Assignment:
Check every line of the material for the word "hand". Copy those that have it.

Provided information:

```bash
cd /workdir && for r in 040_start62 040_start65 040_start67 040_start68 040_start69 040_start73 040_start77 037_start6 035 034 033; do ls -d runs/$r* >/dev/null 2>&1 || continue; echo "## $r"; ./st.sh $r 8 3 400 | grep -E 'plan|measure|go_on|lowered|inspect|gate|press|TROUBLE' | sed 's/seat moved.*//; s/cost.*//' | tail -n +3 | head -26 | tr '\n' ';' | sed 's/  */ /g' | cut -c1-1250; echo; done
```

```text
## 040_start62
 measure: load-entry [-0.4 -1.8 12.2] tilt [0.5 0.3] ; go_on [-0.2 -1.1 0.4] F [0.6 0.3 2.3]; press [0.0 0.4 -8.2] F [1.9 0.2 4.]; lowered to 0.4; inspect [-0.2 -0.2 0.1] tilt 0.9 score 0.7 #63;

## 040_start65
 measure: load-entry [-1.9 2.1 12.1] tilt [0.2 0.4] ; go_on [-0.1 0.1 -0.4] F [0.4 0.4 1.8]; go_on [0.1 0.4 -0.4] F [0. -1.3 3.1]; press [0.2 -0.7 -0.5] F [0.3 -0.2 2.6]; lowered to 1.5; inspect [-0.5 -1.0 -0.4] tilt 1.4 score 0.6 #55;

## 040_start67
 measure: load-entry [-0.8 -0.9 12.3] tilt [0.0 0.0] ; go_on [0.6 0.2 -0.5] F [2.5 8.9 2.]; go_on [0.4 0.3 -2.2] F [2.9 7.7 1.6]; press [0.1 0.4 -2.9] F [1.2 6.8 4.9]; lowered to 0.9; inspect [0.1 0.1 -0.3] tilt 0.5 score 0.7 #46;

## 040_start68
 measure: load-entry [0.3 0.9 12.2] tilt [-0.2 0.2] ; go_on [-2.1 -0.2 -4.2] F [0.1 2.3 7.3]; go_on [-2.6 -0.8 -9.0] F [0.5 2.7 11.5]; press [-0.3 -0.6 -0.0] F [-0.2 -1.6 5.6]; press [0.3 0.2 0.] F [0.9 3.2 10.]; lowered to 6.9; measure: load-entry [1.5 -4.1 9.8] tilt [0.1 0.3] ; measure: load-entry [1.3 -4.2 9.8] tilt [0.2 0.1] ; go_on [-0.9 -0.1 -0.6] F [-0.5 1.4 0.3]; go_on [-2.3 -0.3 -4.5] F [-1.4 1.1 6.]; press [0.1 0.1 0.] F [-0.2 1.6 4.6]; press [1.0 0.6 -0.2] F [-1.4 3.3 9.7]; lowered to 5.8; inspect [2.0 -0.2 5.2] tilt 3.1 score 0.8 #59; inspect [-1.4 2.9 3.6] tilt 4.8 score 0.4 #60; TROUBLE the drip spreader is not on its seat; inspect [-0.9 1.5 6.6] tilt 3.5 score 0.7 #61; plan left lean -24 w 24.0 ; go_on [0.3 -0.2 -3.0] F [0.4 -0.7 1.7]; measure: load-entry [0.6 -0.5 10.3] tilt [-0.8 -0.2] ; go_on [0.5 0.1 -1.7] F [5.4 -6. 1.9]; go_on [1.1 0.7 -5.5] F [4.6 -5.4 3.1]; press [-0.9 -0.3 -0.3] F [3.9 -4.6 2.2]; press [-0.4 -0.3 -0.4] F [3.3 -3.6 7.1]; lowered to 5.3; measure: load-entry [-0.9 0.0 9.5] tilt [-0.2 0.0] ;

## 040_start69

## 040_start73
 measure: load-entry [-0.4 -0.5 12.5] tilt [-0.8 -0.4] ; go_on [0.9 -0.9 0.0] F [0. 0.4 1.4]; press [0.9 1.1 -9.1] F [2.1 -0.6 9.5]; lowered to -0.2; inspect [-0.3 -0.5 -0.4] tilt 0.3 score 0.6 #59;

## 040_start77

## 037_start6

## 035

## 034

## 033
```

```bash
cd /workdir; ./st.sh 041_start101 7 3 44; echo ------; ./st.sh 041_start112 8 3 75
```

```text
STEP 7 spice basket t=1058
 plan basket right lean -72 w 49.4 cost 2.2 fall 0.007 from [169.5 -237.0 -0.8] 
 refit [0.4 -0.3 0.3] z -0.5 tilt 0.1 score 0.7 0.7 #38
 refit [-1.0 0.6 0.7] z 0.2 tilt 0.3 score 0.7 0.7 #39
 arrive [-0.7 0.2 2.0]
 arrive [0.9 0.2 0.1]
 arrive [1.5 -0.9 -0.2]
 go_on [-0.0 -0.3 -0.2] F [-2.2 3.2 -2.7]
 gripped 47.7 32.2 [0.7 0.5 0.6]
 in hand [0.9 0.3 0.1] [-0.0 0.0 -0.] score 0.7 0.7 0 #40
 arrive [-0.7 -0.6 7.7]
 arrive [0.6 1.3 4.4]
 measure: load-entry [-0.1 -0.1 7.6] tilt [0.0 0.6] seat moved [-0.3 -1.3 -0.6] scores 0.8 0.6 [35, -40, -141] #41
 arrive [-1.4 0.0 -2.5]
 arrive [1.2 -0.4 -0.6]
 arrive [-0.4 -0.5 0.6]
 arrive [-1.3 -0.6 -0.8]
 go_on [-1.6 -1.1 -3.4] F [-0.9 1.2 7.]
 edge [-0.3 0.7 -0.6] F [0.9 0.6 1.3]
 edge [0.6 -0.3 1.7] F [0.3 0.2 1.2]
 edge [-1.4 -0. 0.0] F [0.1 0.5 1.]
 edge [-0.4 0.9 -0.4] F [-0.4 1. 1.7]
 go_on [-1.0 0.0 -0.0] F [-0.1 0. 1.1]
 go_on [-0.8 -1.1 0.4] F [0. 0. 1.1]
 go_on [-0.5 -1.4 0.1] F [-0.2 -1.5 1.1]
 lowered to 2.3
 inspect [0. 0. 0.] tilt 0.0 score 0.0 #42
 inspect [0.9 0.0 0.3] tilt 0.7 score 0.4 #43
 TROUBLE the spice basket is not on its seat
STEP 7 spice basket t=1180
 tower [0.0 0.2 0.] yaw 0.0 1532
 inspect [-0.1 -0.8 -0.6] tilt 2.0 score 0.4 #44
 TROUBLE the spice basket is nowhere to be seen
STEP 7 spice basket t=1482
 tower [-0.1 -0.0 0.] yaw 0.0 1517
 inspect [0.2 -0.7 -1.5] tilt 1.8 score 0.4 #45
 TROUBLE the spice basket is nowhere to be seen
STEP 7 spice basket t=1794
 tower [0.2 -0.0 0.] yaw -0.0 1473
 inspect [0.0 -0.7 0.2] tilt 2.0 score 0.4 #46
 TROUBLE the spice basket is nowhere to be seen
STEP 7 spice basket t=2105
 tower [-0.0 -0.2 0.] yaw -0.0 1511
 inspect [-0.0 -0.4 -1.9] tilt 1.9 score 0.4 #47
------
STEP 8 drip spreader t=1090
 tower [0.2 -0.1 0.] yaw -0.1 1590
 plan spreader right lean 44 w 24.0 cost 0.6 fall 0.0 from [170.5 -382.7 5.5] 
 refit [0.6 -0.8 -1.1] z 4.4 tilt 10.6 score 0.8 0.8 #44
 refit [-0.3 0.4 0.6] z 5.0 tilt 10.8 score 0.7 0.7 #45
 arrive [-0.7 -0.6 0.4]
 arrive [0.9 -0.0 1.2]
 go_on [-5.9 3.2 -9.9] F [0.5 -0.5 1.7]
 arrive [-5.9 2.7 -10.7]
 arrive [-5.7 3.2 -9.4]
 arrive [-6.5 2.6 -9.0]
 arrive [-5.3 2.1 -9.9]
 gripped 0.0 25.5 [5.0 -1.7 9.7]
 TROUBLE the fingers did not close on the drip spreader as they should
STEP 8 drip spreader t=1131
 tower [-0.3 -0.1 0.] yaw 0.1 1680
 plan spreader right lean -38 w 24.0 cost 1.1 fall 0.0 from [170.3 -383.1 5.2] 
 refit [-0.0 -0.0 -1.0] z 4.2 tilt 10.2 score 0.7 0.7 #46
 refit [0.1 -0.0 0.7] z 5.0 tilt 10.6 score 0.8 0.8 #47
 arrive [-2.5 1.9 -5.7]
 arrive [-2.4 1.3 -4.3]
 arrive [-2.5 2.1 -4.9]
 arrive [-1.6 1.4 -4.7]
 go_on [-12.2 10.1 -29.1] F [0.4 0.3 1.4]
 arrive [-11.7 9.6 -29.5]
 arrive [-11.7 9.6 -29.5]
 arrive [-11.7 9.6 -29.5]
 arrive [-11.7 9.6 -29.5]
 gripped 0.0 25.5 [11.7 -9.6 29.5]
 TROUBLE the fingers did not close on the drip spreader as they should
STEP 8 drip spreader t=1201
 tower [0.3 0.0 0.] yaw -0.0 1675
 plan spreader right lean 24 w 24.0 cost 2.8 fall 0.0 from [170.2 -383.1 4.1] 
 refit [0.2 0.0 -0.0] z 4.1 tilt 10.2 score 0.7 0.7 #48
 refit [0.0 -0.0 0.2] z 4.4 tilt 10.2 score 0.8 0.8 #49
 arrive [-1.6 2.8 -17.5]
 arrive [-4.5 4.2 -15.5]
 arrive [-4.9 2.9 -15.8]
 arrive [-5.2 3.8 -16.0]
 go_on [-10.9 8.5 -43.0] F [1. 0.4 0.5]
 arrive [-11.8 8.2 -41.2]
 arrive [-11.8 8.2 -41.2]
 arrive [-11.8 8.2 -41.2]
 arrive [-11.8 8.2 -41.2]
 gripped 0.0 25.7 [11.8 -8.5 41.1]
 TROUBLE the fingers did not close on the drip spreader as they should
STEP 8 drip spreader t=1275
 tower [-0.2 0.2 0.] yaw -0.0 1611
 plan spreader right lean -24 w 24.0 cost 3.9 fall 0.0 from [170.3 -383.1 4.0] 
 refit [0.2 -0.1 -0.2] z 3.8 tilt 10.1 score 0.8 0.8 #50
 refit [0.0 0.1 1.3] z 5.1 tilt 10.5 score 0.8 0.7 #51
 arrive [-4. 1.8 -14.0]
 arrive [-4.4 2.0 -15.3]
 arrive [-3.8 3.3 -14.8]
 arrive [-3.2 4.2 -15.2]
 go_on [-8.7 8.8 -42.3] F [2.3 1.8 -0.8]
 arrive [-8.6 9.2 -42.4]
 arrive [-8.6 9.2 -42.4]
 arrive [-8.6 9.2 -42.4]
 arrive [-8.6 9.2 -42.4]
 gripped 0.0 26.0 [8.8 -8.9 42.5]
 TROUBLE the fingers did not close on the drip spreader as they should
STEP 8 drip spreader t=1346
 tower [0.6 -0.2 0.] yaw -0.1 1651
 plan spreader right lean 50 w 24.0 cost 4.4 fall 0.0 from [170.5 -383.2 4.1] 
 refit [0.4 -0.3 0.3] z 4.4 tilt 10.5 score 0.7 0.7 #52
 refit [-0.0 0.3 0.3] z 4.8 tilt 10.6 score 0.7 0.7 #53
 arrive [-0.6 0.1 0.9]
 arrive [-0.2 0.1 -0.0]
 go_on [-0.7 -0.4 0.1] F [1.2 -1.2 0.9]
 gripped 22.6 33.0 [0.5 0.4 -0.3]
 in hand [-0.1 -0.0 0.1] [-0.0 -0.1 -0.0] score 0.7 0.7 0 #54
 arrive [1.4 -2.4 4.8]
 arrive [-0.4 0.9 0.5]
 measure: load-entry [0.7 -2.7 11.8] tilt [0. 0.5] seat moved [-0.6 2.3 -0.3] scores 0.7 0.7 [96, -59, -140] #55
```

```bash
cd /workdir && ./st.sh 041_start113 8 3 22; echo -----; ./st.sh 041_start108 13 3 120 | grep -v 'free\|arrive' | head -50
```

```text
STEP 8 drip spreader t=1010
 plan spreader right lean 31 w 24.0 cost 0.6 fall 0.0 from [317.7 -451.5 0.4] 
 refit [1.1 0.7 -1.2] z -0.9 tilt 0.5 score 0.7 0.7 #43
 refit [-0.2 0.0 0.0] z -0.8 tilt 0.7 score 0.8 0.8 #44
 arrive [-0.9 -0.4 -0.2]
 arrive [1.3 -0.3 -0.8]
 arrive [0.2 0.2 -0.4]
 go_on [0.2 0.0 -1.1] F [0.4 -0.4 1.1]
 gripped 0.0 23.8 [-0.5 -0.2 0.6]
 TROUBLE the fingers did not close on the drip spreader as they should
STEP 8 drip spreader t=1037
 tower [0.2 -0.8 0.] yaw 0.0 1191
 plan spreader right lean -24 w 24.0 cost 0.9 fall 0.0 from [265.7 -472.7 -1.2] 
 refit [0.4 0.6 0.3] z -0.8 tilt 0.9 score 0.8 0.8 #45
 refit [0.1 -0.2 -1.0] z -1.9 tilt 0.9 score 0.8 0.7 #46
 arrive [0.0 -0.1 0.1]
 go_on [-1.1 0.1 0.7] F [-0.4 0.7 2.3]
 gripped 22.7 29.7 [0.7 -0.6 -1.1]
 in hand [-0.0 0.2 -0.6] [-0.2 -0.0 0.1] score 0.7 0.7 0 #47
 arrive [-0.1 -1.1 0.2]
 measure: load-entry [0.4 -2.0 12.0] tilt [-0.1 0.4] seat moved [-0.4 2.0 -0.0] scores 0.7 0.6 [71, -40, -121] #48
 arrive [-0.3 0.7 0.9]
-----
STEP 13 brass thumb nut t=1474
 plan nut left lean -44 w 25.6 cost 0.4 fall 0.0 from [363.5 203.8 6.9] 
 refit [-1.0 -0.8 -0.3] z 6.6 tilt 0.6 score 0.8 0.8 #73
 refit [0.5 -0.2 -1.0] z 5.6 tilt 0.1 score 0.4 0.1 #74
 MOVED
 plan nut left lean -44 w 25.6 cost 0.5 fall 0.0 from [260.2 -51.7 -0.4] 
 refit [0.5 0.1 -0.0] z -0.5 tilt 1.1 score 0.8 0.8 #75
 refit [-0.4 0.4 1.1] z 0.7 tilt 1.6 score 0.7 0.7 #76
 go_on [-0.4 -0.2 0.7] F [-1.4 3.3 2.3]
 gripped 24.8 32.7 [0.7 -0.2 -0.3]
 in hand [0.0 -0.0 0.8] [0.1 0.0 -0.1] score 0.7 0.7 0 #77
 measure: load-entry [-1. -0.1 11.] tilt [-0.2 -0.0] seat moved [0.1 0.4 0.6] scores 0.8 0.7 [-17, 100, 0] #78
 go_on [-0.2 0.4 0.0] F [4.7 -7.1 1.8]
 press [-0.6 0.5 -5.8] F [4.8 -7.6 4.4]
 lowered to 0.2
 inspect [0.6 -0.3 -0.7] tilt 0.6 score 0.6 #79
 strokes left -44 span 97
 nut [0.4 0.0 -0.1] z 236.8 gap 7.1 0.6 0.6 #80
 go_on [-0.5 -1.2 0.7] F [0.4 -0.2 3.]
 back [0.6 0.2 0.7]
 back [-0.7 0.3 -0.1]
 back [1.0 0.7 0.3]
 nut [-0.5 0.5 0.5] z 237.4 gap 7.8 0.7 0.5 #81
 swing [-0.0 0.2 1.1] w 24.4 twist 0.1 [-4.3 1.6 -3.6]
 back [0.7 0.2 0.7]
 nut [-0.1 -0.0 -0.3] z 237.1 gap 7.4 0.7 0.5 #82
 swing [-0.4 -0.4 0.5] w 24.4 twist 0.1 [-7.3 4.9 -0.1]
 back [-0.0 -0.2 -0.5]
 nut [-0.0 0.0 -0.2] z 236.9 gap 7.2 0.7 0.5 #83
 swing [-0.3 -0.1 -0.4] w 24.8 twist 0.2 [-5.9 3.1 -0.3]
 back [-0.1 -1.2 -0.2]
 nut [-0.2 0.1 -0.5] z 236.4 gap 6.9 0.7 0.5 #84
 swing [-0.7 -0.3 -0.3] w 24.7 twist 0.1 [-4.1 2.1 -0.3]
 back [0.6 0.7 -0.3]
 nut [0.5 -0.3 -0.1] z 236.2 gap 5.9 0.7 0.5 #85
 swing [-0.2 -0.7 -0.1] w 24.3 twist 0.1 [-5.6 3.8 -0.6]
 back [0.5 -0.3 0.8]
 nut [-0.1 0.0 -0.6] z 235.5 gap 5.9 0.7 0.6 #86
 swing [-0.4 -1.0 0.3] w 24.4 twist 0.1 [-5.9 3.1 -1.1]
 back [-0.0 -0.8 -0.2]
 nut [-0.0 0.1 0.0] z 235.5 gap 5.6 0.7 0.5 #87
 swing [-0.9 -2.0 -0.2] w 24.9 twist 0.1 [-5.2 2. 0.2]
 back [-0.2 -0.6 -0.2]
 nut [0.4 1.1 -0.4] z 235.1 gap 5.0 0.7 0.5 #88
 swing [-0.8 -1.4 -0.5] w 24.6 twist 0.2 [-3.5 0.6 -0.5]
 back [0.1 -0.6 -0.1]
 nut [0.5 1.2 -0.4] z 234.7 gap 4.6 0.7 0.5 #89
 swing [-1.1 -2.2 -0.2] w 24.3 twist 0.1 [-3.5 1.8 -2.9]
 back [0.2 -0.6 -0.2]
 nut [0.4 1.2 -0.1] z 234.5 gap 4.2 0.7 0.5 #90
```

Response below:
 in hand [0.9 0.3 0.1] [-0.0 0.0 -0.] score 0.7 0.7 0 #40
 in hand [-0.1 -0.0 0.1] [-0.0 -0.1 -0.0] score 0.7 0.7 0 #54
 in hand [-0.0 0.2 -0.6] [-0.2 -0.0 0.1] score 0.7 0.7 0 #47
 in hand [0.0 -0.0 0.8] [0.1 0.0 -0.1] score 0.7 0.7 0 #77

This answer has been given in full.